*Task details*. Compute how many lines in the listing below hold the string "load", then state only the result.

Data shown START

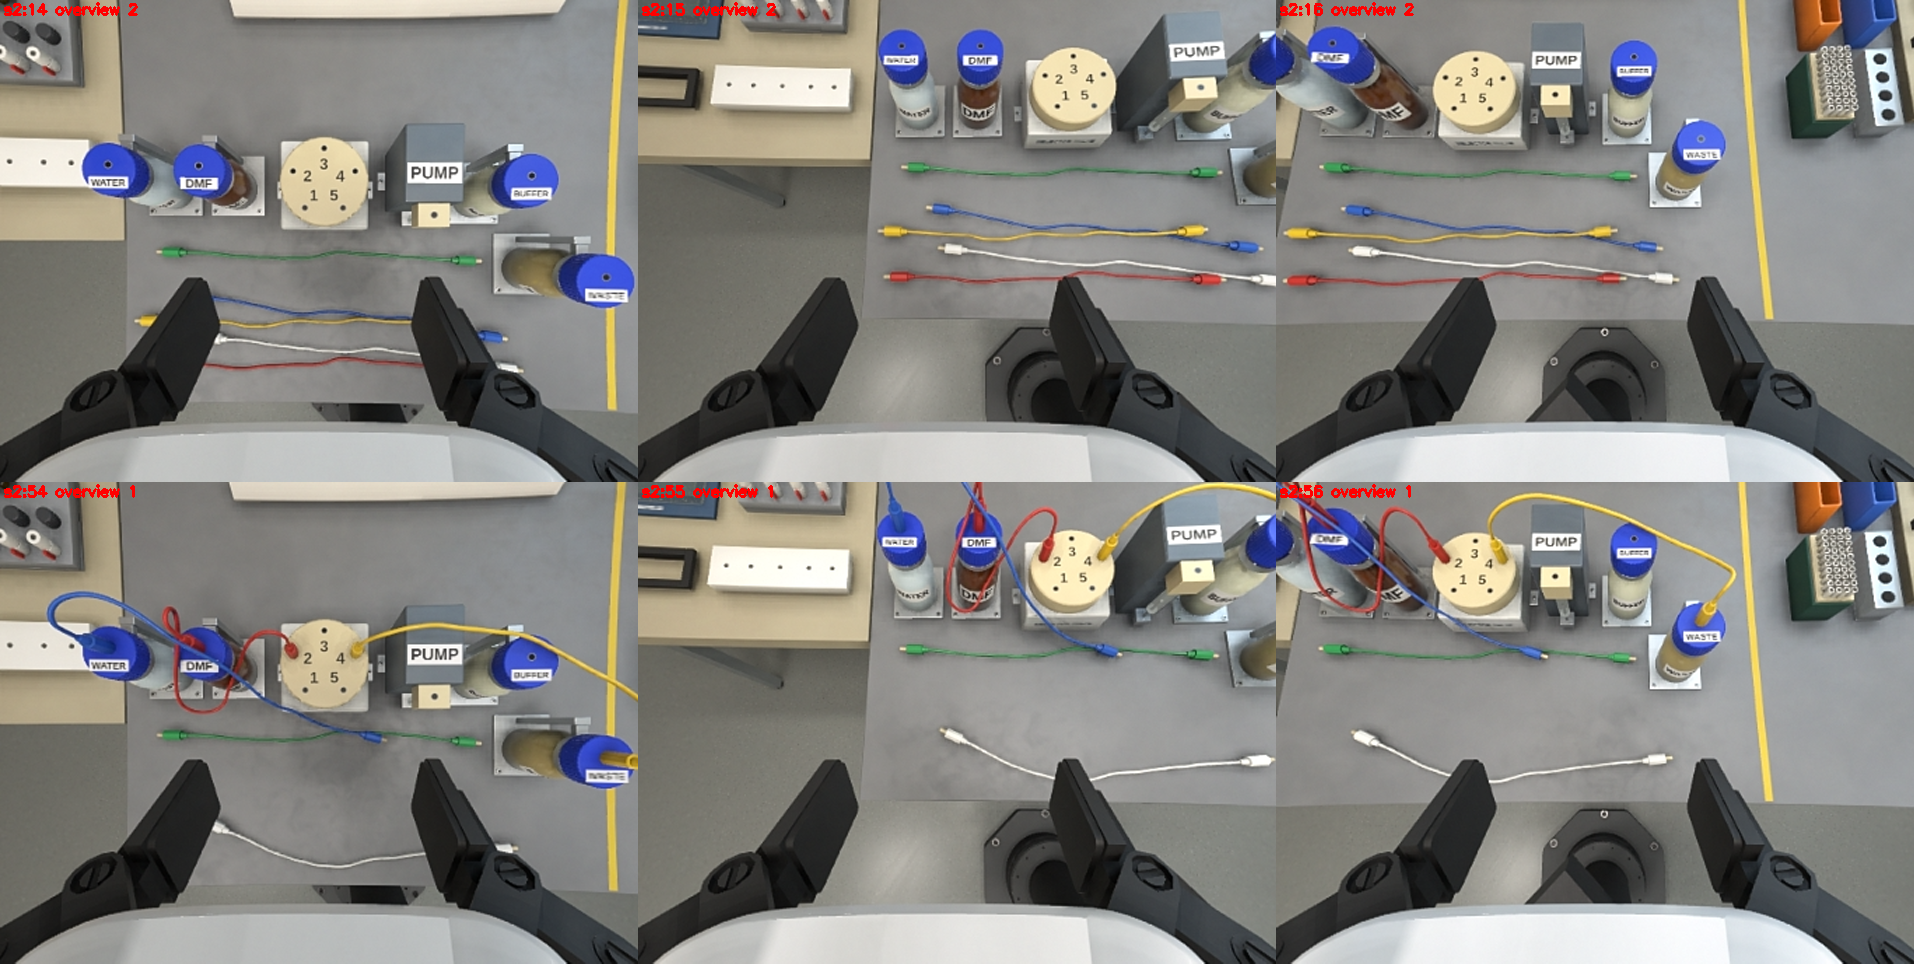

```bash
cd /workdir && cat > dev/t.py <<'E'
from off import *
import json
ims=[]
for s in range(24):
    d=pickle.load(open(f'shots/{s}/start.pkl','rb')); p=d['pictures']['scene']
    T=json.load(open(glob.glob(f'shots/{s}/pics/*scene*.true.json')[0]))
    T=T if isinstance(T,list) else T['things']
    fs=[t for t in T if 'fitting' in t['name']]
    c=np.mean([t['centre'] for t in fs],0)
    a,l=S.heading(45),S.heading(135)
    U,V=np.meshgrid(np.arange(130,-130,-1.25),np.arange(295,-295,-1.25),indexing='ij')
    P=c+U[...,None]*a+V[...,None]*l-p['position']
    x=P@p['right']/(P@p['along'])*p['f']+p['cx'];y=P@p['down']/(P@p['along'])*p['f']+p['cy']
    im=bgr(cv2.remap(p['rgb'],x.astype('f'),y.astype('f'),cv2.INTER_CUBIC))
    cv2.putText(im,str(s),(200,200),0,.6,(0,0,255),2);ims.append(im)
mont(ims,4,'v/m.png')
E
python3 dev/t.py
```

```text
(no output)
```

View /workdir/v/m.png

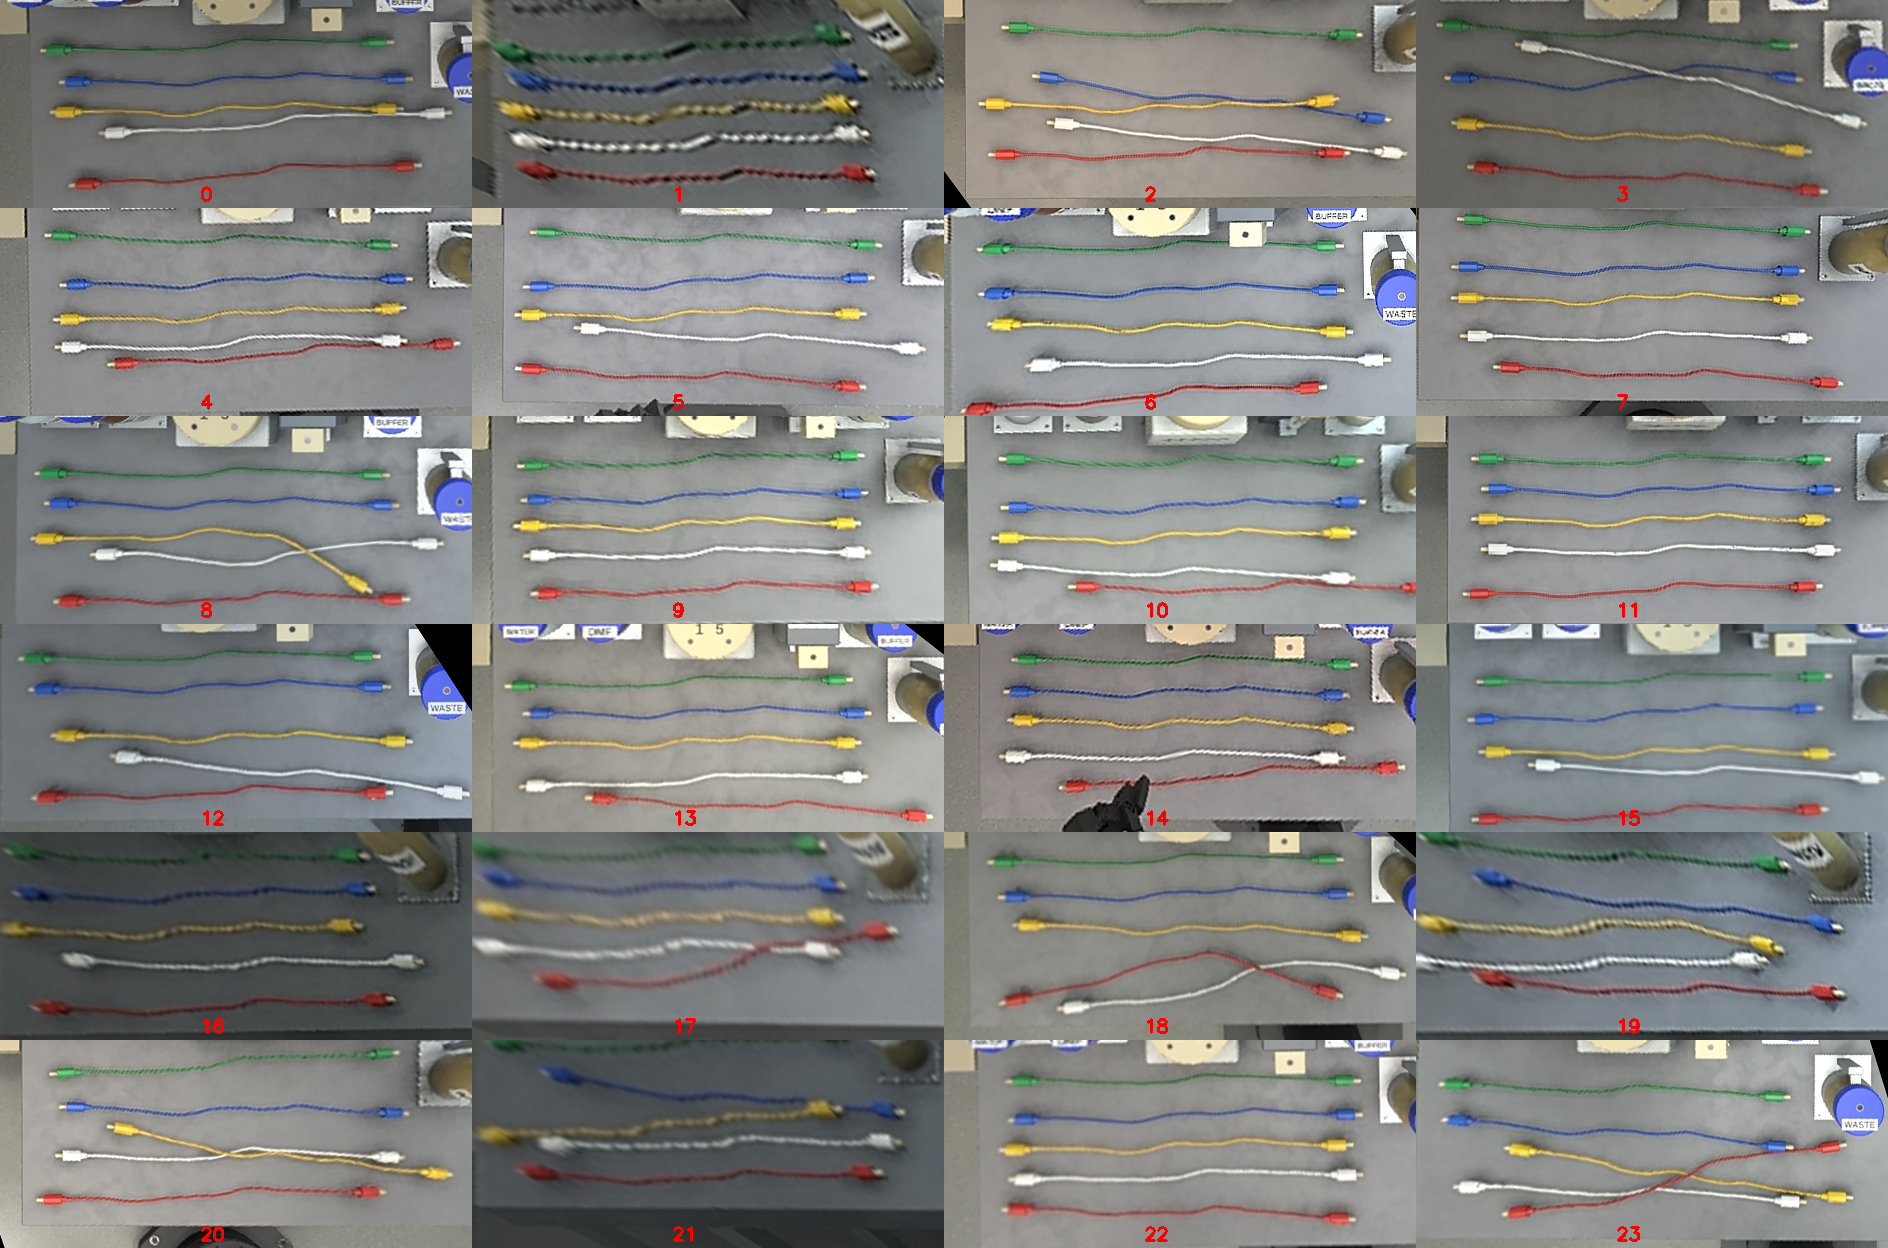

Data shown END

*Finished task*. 2